West Bromwich Albion
2018/19: 4th in Championship, beaten in play-off semi-finals
2019/20: 2nd in Championship, promoted to Premier League
2020/21: 19th in Premier League, relegated to Championship (did not receive payments)
Summary: West Brom spent wisely to remain competitive, but were unable to build a squad capable of surviving in the top flight again.
Premier League relegated teams 2018/19
2019/20: 5th in Championship, beaten in play-off semi-finals
2020/21: 8th in Championship
2021/22: 18th in Championship
Summary: A steady slide down the table for Cardiff, who have returned to their status of a team who sometimes challenges for a play-off place but not too consistently.
2019/20: 4th in Championship, promoted to Premier League via play-offs
2020/21: 18th in Premier League, relegated to Championship (did not receive payments)
2021/22: 1st in Championship, promoted to Premier League
Summary: Fulham are the perfect example of parachute payments working for those who receive them - they've been promoted three times in the last five years and for the most part have managed to keep key players after being relegated. Aleksandar Mitrovic literally scored 43 goals in the 2021/22 Championship season.
2019/20: 18th in Championship
2020/21: 20th in Championship
2021/22: 3rd in Championship, beaten in play-off final
Summary: After some really rough seasons back in the Championship, Huddersfield finally have a sense of direction again, though they're not exactly spending their way out of trouble - 12 of their 13 permanent incomings for the 2021/22 season were on free transfers.
Premier League relegated teams 2019/20 (only two seasons factored)
2020/21: 6th in Championship, beaten in play-off semi-finals
2021/22: 2nd in Championship, promoted to Premier League
Summary: Like Fulham, Bournemouth were able to keep hold of several stars who are clearly of Premier League talent and have now achieved promotion back to the top flight. Another example of parachute payments working for those in need.
2020/21: 2nd in Championship, promoted to Premier League
2021/22: 19th in Premier League, relegated to Championship
Summary: Now we're starting to notice a pattern. Watford and Bournemouth were established Premier League sides who kept their cores together thanks to the help of parachute payments.
2020/21: 1st in Championship, promoted to Premier League
2021/22: 20th in Premier League, relegated to Championship
Summary: But Fulham, Watford and Norwich have all been guilty of thinking the sides who help them achieve promotion are fit to survive relegation. We'll touch on this more a bit later.
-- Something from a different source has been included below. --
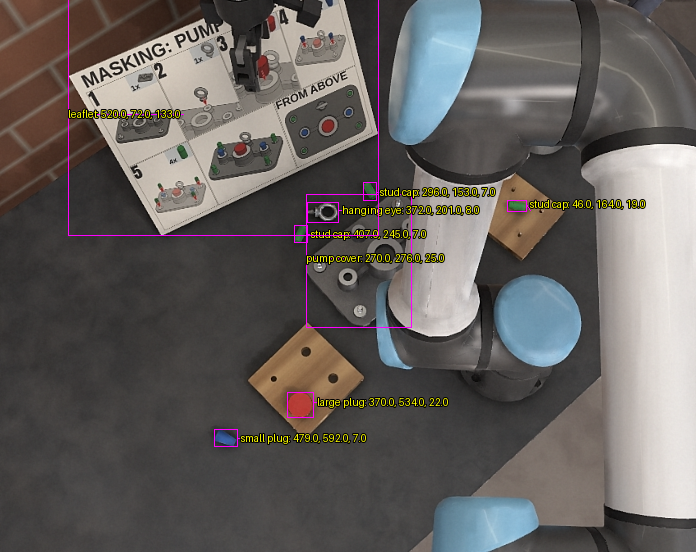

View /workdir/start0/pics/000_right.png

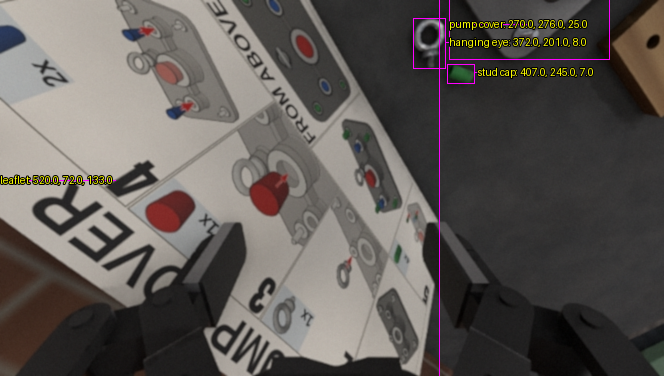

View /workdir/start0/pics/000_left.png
When the new TV deal came into place, teams relegated from the Premier League and inundated with unprecedented levels of parachute payments seemingly didn't know what to do with the money.
Hull, Middlesbrough, Sunderland, Swansea and Stoke made sweeping changes to their squads but couldn't find the right formula to achieve promotion, with two of these sides suffering another relegation. In those first two seasons, West Brom were the outlier and eventually achieved promotion.
All six teams relegated from the Premier League in 2018/19 and 2019/20 have managed to at least reach the play-offs once, with four achieving promotion. However, none of them have been able to survive for one year back in the top flight (good luck for 2022/23, Bournemouth).
What we can take away is that these relegated teams are becoming wiser on how to use their bigger budgets to get out of the Championship. In that sense, yes, parachute payments are working for those impacted.
But there are also too many other key factors to determine whether they're a clear success. The pandemic hit a lot of clubs hard financially and playing behind closed doors felt like more of an anomaly.
If the current trend continues, teams will eventually figure out how to survive back in the Premier League once they stop receiving parachute payments. But, you know, we'd like to see that to believe it first.